An anonymous reader quotes a report from TechCrunch: Earlier this year, home goods maker Kohler launched a smart camera called the Dekoda that attaches to your toilet bowl, takes pictures of it, and analyzes the images to advise you on your gut health. Anticipating privacy fears, Kohler said on its website that the Dekoda's sensors only see down into the toilet, and claimed that all data is secured with "end-to-end encryption." The company's use of the expression "end-to-end encryption" is, however, wrong, as security researcher Simon Fondrie-Teitler pointed out in a blog post on Tuesday.
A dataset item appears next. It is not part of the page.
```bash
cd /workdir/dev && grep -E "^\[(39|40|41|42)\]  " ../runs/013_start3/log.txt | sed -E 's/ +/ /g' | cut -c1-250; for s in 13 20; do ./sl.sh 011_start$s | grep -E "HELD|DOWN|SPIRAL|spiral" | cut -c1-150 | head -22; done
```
By reading Kohler's privacy policy, it's clear that the company is referring to the type of encryption that secures data as it travels over the internet, known as TLS encryption -- the same that powers HTTPS websites. [...] The security researcher also pointed out that given Kohler can access customers' data on its servers, it's possible Kohler is using customers' bowl pictures to train AI. Citing another response from the company representative, the researcher was told that Kohler's "algorithms are trained on de-identified data only." A "privacy contact" from Kohler said that user data is "encrypted at rest, when it's stored on the user's mobile phone, toilet attachment, and on our systems." The company also said that, "data in transit is also encrypted end-to-end, as it travels between the user's devices and our systems, where it is decrypted and processed to provide our service."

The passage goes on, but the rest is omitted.